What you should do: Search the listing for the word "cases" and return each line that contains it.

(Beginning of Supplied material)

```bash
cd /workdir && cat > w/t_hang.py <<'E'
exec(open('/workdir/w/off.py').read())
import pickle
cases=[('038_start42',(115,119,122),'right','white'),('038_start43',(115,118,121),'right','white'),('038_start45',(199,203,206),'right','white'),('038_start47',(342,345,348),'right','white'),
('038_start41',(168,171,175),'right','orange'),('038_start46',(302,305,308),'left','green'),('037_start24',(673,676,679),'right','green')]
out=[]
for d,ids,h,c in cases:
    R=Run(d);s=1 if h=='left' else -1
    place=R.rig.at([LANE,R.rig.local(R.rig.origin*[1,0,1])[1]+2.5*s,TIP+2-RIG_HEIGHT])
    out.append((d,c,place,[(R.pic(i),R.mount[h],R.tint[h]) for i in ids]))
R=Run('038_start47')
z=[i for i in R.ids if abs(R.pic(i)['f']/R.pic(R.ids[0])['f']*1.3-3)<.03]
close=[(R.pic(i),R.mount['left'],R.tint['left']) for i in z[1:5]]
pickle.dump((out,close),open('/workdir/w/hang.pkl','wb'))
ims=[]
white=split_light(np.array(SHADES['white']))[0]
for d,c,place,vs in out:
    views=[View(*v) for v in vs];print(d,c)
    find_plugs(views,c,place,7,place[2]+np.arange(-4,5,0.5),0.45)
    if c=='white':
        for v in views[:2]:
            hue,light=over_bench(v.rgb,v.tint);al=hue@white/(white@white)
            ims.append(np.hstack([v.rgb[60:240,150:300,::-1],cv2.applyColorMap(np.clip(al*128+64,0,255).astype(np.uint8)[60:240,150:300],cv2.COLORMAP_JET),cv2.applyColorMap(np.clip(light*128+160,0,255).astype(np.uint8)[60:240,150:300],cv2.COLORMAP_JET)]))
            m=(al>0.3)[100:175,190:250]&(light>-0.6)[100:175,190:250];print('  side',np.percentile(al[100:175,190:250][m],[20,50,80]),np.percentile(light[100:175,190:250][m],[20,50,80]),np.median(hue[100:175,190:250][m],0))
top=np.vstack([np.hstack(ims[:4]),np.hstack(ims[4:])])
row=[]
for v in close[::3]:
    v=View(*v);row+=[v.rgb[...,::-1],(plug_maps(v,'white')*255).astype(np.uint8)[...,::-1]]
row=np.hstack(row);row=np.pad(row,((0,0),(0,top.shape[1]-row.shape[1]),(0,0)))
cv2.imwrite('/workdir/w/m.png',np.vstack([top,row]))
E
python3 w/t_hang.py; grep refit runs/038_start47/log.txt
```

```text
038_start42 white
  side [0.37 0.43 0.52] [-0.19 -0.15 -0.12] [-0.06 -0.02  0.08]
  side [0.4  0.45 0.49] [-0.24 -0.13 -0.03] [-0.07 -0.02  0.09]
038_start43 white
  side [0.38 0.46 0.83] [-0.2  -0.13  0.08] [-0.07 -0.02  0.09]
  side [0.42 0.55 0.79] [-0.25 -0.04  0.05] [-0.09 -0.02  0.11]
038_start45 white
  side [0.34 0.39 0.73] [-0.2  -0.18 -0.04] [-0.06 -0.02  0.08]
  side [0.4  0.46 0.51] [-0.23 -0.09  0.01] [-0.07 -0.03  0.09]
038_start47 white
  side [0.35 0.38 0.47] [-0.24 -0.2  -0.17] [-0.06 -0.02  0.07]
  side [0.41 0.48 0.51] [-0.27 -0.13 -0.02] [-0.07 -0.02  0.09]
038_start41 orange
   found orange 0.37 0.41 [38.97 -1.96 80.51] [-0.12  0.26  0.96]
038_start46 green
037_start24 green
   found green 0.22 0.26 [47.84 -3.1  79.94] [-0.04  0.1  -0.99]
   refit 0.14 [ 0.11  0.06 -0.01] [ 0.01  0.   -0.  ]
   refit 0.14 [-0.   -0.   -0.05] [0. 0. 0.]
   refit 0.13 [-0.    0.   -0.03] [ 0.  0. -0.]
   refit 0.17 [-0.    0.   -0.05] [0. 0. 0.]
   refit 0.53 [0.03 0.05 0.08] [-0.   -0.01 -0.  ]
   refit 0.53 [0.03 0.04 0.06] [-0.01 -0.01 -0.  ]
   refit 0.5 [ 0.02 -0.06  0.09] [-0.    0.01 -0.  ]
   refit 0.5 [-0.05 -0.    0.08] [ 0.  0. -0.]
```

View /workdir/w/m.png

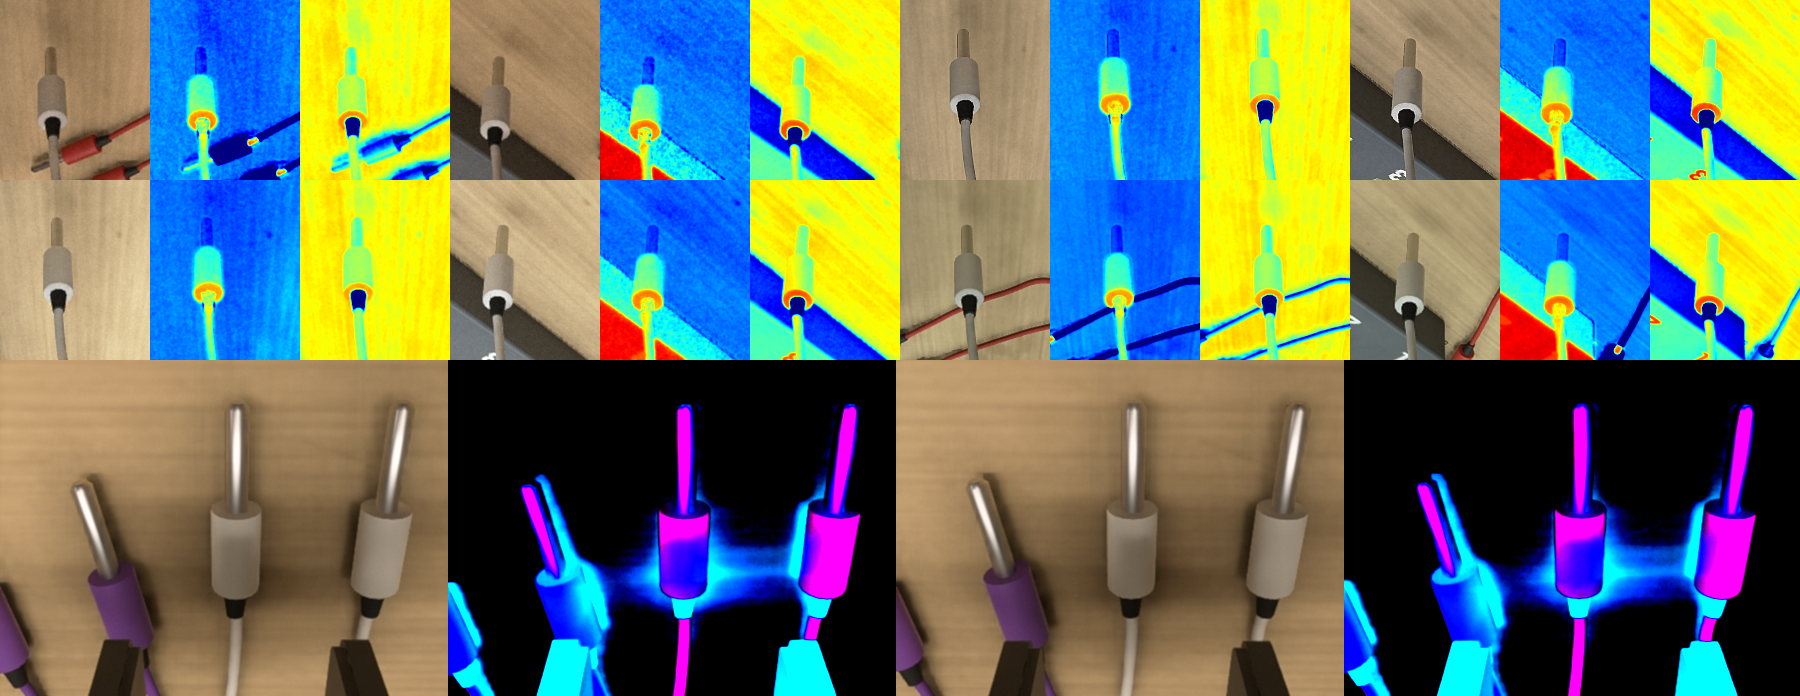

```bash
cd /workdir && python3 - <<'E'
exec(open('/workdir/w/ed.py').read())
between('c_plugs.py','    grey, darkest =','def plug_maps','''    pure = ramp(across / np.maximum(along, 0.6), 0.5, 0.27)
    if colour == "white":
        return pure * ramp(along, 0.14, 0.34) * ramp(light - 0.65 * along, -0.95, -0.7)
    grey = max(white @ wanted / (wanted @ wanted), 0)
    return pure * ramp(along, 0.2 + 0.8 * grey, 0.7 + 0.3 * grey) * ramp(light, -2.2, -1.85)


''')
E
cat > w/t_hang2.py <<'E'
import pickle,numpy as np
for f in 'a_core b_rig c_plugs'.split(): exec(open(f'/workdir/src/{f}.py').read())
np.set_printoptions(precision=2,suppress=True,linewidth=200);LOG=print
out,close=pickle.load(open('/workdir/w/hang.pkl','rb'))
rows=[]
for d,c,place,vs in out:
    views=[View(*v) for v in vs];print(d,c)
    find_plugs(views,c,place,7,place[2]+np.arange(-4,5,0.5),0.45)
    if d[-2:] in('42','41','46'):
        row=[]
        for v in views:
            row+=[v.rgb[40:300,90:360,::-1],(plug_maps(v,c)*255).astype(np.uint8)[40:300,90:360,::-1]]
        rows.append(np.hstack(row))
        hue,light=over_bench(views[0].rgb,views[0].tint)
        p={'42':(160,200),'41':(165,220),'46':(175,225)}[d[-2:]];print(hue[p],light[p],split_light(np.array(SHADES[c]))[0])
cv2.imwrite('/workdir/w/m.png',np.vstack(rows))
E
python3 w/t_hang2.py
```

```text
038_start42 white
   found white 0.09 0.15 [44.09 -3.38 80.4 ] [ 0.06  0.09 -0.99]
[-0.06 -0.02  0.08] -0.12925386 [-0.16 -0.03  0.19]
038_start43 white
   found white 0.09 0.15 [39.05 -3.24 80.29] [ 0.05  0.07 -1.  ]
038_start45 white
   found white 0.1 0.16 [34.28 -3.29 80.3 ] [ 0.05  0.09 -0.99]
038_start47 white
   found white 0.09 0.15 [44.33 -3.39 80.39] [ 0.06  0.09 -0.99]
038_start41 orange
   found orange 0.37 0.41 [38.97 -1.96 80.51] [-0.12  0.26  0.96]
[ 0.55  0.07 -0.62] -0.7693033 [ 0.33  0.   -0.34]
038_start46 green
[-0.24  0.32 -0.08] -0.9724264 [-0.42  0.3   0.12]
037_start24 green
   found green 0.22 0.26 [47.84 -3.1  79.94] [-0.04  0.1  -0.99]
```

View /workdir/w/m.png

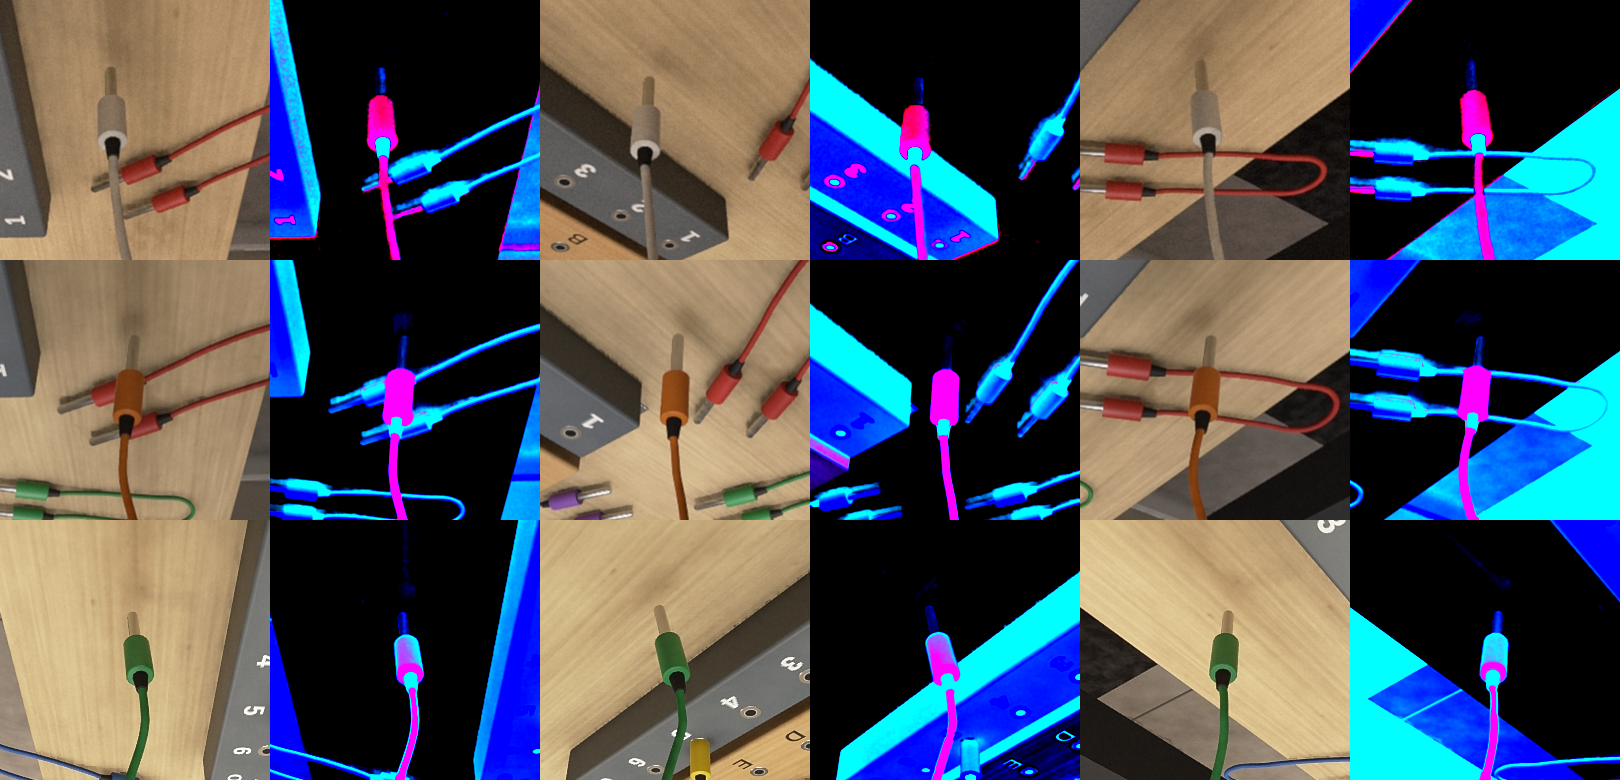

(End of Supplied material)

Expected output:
cases=[('038_start42',(115,119,122),'right','white'),('038_start43',(115,118,121),'right','white'),('038_start45',(199,203,206),'right','white'),('038_start47',(342,345,348),'right','white'),
for d,ids,h,c in cases:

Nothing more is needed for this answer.